"Elsa Triolet n'aura eu de cesse de manier la langue pour mettre en mots le monde, l'homme, la femme, pour dire l'amour et la détresse, la solitude et les espoirs, le drame de la vieillesse, l'incandescence de la création." Par cette déclaration élogieuse, le directeur de la Maison Triolet-Aragon Guillaume Roubaud-Quashie illustre le talent immortel de la romancière, traductrice, critique, journaliste.
Un portrait réalisé pour une occasion précise : celle de la sortie du timbre à son effigie, dès le 14 juin 2021 dans certains bureaux de poste - et le 12 juin à Paris et à Saint-Arnoult-en-Yvelines (78). La pièce, conçue par la graphiste Ségolène Carron à partir d'un cliché de la photographe Gisèle Freund et éditée par La Poste, succède au timbre de Simone de Beauvoir, et invite à (re)découvrir le parcours iconique d'une grande penseuse.
Elsa Triolet est née Ella Yourievna Kagan, en Russie, de parents juifs intellectuels. La jeune femme fait de brillantes études, fréquentent les milieux révolutionnaires de Moscou et, en 1919, alors qu'elle déplore les conséquences humaines d'un mouvement dont elle embrassait pourtant les idées, émigre à Paris avec son mari, un officier français en poste à Moscou du nom d'André Triolet.

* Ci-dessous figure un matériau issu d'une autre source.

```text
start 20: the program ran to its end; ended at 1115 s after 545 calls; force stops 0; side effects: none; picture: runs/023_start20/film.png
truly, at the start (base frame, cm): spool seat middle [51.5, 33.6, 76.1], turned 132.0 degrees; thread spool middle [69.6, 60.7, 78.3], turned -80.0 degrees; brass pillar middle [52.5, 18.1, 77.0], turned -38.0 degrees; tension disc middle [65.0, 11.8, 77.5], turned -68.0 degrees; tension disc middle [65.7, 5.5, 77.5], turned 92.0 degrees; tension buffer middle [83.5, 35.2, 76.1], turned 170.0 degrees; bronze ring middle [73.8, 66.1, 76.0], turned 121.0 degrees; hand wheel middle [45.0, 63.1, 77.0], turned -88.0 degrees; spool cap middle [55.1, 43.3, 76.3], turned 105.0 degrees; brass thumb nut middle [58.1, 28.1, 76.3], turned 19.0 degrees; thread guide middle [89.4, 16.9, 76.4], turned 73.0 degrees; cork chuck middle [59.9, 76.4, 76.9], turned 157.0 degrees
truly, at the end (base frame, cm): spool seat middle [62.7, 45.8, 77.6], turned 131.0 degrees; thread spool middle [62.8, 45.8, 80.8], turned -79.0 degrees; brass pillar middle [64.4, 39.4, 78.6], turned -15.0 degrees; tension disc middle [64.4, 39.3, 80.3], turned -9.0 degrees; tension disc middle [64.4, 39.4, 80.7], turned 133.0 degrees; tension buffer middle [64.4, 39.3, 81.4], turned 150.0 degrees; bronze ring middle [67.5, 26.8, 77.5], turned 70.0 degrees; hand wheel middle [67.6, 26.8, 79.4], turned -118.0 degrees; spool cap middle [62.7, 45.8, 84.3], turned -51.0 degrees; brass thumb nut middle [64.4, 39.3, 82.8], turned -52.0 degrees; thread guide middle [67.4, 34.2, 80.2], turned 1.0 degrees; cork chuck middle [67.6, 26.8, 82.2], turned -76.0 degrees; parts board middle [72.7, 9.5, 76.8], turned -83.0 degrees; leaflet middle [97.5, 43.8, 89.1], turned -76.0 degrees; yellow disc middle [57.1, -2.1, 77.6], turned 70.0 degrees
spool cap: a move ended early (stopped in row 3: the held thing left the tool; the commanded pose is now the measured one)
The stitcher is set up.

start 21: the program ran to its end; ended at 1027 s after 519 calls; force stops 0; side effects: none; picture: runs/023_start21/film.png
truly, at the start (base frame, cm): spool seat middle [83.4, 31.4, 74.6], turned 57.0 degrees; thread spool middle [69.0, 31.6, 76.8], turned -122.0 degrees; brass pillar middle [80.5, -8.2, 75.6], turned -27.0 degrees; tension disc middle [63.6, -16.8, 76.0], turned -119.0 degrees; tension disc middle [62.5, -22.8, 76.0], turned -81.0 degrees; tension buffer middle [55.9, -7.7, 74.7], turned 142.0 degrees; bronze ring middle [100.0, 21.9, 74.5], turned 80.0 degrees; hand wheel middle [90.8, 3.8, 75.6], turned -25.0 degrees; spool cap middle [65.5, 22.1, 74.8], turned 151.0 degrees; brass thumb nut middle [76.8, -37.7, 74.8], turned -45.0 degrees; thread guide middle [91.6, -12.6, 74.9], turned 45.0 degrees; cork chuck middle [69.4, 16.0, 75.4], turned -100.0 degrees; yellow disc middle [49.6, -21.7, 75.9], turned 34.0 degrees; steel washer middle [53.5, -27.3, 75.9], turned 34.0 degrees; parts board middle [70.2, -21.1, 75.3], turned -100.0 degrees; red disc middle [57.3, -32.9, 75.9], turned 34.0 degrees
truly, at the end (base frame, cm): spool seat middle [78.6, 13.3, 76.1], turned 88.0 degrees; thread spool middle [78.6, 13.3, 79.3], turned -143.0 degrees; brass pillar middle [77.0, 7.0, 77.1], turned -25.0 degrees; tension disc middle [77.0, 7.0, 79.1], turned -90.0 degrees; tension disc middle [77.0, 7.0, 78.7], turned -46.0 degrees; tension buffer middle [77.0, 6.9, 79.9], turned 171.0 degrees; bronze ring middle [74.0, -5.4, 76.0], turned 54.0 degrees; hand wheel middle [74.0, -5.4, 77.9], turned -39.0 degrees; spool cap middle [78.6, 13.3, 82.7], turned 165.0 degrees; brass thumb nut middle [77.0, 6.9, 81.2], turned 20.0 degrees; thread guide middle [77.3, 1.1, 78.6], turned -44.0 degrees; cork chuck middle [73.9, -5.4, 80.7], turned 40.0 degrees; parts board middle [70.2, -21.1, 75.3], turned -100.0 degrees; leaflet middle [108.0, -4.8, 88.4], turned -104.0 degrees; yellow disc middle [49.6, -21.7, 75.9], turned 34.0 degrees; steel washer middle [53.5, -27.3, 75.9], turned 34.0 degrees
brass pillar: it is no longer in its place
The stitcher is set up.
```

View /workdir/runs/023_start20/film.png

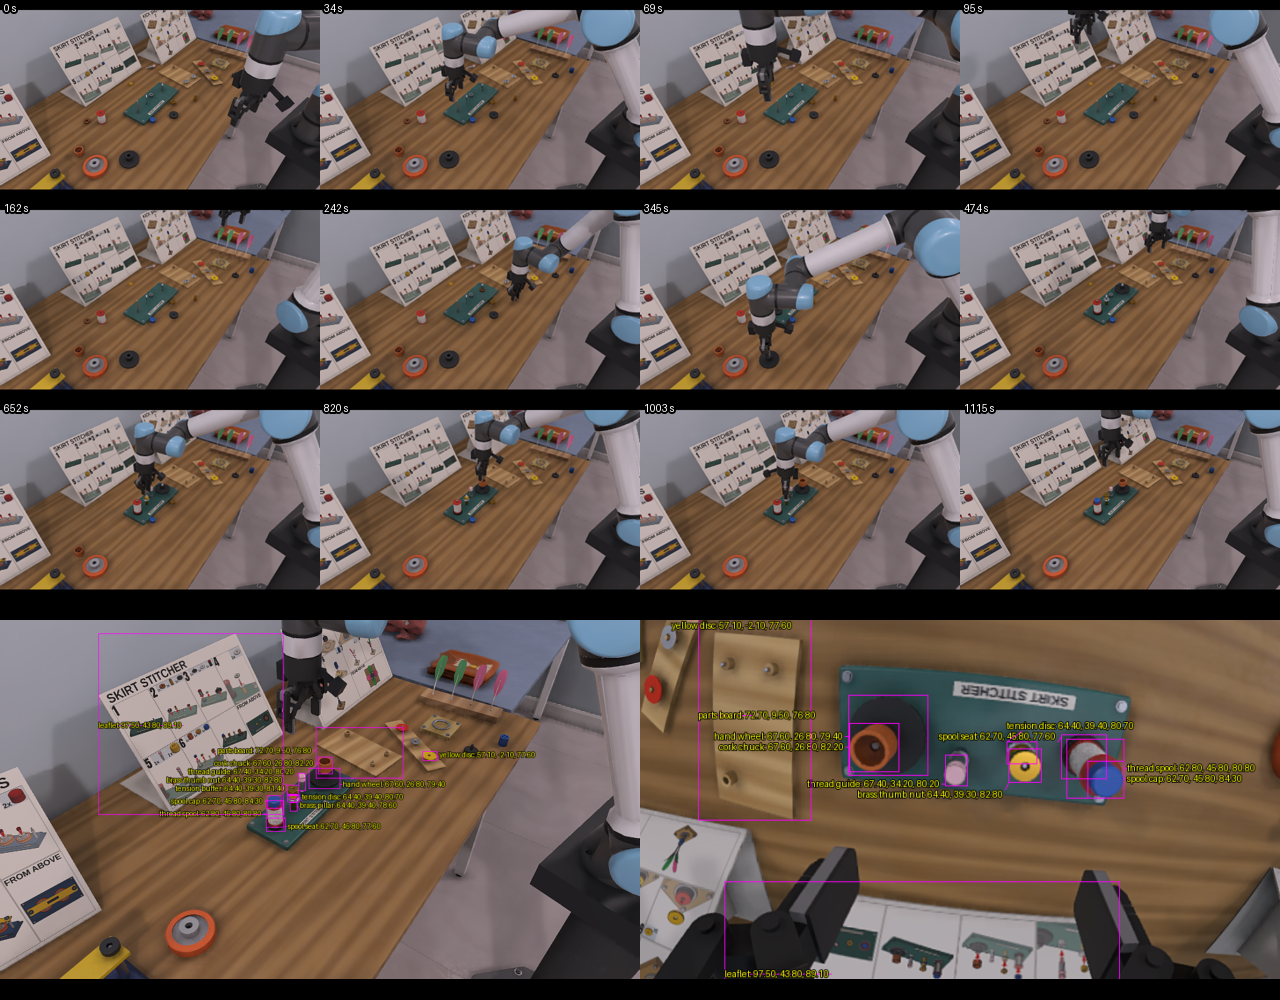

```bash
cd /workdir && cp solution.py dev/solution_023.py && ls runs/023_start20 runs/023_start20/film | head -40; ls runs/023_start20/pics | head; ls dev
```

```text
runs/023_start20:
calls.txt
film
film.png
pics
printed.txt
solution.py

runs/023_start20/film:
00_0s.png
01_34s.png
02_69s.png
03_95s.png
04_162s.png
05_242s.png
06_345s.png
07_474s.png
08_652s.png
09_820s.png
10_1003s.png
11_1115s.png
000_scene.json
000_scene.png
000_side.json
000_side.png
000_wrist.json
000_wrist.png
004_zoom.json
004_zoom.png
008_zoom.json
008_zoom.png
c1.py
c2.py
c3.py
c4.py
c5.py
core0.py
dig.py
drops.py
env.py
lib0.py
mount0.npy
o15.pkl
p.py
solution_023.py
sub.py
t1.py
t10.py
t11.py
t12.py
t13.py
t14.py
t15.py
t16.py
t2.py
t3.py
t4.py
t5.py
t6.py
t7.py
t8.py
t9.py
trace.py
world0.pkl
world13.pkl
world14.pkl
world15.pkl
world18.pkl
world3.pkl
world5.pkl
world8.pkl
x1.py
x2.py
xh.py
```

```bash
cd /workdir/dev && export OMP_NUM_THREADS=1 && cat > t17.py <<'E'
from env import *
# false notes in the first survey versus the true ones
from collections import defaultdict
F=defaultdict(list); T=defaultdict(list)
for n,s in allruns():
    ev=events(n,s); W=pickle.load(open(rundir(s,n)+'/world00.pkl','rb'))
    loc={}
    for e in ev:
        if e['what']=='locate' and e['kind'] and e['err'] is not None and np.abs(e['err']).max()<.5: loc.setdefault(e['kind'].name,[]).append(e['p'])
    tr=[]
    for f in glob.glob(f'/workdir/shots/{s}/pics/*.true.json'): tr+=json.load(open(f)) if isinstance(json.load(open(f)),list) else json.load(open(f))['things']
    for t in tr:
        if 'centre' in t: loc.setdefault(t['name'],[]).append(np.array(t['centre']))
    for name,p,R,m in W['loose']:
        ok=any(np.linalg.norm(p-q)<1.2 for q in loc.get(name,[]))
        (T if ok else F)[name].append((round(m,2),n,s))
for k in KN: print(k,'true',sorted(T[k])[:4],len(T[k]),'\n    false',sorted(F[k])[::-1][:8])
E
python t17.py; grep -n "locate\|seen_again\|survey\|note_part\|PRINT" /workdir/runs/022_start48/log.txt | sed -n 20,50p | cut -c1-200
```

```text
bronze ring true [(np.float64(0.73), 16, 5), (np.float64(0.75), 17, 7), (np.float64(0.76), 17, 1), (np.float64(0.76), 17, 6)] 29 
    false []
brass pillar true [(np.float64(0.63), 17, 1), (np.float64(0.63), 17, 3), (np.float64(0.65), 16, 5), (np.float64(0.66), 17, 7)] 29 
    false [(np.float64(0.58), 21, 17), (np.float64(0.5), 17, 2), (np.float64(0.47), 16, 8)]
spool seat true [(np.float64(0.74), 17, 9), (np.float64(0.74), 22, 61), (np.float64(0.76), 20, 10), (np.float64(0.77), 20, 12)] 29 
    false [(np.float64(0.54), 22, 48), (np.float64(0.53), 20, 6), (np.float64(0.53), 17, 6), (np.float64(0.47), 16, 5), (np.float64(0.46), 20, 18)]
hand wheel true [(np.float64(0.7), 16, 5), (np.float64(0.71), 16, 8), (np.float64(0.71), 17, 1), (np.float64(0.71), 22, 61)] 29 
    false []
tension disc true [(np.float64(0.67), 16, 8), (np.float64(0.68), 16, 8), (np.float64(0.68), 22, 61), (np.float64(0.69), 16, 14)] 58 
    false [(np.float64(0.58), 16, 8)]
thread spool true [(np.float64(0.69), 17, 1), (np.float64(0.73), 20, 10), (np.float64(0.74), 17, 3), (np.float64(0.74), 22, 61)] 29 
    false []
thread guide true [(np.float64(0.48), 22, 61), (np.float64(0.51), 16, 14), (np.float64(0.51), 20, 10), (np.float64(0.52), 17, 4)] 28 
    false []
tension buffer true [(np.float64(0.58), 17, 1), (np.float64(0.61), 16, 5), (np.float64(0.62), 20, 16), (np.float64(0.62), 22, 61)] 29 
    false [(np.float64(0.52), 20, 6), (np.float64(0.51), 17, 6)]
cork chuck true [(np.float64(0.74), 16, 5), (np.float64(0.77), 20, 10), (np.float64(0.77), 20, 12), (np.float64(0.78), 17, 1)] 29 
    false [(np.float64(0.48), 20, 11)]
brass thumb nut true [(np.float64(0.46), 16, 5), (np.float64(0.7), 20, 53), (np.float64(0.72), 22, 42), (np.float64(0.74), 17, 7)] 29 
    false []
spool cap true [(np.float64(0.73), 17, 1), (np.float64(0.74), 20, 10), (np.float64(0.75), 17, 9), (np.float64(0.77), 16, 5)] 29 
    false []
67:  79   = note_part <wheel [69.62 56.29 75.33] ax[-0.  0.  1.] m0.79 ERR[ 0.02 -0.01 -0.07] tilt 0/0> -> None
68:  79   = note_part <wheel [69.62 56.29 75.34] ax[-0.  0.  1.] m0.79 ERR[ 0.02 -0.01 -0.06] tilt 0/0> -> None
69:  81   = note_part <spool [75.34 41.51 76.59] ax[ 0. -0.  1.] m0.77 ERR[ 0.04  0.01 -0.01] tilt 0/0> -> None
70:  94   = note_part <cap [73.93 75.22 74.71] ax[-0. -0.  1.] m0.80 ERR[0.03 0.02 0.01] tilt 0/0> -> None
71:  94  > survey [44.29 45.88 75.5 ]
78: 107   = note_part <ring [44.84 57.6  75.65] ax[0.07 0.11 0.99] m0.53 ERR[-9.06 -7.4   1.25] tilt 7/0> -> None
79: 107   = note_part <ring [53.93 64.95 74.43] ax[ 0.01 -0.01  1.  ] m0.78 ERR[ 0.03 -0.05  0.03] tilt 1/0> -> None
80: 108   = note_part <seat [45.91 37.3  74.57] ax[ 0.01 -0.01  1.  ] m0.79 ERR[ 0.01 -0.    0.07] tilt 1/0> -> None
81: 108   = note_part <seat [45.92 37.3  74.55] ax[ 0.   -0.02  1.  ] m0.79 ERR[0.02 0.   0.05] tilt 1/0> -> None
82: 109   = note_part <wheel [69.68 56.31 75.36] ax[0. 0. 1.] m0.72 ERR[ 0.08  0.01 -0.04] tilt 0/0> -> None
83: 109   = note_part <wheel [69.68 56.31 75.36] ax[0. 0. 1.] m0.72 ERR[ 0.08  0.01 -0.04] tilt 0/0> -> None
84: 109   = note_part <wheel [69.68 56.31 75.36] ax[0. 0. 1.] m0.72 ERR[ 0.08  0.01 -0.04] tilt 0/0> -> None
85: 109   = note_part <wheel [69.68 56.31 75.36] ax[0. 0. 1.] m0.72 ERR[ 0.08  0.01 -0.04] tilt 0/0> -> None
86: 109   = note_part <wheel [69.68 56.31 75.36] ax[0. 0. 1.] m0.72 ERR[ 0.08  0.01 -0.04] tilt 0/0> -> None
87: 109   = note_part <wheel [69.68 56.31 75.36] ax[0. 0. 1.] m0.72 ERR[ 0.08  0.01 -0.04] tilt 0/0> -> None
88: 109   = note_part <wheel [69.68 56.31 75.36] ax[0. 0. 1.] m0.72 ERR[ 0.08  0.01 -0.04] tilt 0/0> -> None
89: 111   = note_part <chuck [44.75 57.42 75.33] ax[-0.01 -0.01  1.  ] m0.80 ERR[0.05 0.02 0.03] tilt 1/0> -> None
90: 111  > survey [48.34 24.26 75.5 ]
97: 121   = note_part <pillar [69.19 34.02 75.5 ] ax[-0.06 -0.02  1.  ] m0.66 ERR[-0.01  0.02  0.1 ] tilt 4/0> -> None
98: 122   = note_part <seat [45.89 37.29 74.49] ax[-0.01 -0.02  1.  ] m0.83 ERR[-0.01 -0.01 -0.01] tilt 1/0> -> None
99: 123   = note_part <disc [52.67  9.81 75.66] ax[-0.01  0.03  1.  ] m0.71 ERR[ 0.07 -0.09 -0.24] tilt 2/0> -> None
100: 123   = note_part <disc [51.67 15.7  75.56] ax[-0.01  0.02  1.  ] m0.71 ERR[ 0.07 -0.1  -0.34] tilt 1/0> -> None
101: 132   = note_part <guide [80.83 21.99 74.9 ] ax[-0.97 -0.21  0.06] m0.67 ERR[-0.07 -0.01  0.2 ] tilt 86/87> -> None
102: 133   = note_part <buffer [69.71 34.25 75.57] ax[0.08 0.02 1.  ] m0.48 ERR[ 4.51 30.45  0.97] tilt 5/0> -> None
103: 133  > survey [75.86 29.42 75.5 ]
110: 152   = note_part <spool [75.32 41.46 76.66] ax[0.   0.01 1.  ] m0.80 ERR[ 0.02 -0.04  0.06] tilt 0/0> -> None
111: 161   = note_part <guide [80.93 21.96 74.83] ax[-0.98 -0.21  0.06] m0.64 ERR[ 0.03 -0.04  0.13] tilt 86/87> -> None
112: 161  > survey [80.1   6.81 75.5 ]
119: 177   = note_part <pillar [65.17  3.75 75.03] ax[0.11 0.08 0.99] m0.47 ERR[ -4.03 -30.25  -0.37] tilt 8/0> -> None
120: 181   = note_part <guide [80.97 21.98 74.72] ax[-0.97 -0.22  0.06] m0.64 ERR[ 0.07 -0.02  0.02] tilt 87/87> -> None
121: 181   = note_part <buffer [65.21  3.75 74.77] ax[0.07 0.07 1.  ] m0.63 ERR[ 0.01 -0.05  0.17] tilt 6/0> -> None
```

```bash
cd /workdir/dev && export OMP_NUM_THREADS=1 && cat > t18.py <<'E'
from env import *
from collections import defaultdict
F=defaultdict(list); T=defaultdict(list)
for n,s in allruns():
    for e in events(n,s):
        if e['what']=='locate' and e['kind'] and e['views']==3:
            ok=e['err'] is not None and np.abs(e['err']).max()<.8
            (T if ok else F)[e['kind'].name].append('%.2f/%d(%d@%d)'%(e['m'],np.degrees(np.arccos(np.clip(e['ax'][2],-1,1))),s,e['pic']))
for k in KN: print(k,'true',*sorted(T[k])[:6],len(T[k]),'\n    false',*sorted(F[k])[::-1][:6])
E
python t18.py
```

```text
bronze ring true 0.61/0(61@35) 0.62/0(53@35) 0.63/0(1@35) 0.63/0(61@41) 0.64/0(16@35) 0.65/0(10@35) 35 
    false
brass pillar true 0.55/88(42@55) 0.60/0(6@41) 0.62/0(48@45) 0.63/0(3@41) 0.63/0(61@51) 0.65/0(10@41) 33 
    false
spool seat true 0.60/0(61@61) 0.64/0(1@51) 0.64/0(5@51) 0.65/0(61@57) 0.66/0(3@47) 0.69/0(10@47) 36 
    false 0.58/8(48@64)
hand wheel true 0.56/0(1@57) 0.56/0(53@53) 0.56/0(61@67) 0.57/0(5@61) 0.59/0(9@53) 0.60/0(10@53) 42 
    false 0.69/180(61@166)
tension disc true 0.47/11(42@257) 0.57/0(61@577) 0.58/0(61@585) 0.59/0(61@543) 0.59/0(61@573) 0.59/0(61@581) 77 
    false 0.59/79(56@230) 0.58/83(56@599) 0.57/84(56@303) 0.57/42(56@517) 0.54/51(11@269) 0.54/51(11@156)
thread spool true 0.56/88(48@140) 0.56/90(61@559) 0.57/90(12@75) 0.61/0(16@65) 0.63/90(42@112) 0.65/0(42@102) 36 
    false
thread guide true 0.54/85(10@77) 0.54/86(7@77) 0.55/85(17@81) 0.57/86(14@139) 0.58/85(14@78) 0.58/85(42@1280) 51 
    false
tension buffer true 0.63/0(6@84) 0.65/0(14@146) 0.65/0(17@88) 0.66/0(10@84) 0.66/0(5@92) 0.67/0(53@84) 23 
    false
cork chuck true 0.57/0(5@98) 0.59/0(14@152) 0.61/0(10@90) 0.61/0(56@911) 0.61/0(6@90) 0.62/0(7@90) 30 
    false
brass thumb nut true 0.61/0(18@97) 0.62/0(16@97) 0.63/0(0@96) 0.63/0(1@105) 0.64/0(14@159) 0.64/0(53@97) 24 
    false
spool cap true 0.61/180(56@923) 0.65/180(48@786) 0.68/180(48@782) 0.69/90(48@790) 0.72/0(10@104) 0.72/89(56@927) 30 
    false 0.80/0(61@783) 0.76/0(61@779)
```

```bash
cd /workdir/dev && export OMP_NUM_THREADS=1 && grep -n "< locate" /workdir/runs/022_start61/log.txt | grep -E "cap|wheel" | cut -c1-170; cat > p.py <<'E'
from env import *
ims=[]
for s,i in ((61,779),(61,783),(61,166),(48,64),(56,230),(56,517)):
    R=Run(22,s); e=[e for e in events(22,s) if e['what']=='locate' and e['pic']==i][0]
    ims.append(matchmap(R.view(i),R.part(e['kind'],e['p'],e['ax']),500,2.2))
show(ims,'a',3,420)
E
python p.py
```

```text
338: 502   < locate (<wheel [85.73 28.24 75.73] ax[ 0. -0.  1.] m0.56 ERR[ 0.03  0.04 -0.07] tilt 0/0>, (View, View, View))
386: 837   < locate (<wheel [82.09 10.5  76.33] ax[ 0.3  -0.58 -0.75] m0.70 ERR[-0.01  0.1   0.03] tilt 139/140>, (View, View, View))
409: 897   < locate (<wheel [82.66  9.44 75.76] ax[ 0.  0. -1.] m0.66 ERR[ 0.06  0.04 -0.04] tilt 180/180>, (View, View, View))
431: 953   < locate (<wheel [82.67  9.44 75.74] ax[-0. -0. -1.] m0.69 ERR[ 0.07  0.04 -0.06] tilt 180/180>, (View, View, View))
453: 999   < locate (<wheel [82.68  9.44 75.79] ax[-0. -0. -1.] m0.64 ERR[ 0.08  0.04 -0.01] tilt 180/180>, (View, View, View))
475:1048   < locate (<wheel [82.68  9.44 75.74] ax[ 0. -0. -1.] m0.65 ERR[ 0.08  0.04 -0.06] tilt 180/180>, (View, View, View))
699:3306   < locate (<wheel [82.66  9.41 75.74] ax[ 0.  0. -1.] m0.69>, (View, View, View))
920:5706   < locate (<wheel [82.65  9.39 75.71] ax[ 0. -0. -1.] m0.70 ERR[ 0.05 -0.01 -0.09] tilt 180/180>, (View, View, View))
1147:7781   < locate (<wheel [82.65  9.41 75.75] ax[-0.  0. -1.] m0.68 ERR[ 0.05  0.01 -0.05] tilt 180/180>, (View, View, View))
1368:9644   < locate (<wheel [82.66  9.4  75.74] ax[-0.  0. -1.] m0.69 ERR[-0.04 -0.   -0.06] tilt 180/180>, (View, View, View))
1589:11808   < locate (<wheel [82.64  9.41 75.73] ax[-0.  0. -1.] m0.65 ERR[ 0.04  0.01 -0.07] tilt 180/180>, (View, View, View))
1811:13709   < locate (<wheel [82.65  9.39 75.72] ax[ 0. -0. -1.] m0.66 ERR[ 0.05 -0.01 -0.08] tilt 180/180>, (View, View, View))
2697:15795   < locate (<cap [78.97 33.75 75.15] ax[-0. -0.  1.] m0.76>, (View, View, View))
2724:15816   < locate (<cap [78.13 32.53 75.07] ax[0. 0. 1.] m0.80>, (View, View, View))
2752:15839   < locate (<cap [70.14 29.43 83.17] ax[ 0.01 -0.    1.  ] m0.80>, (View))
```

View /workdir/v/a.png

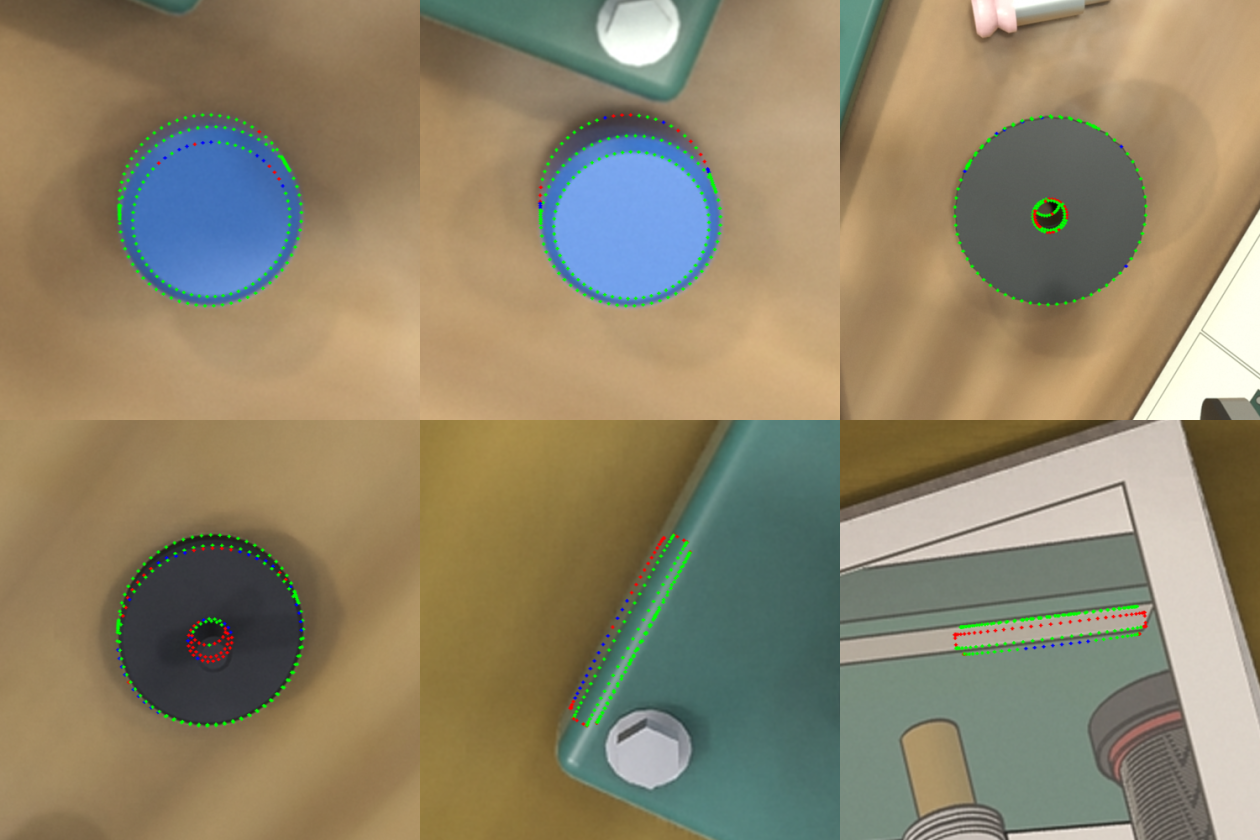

Si leur union ne dure pas, sa passion pour le pays et les lettres, elle, perdurera jusqu'à sa mort, en 1970. Elsa Triolet n'aura d'ailleurs de cesse de faire découvrir les richesses de ses deux cultures à l'une et l'autre. Elle se fait ainsi la traductrice du français au russe des oeuvres de Céline comme du poète Aragon - son compagnon - puis du russe au français des livres de Gogol, Tchékhov, Maïakovski...
Remariée à Louis Aragon le 28 février 1939, elle s'engage pleinement dans la Résistance dans la zone Sud (à Lyon et dans la Drôme) lors de la Seconde guerre mondiale, contribuant notamment à faire paraître plusieurs revues qui relaient des informations cruciales des lignes alliées, et encouragent les lecteurs à se comporter en "soldats français", révèle le Musée de la Résistance.
A la libération, elle remporte le prix Goncourt, premier attribué à une femme, pour son roman Le premier accroc coûte deux cents francs, phrase qui annonçait le débarquement en Provence. "Mais ce temps change vite et le vent glacial de la guerre froide ne tarde pas à éloigner Triolet des belles tribunes d'honneur. Anticommunisme et misogynie convergent pour tenir l'écrivaine dans l'ombre", poursuit Guillaume Roubaud-Quashie.
Une injustice qui ne l'empêchera pas de poursuivre sa carrière et, bien des années après sa disparition, d'inspirer encore de nombreuses générations. "On ne dira jamais assez pourquoi Elsa est un honneur pour la littérature française", déclarait Edmonde Charles-Roux, citée par le directeur de la Maison Triolet-Aragon. Avec ce timbre, La Poste contribue au moins à la célébrer.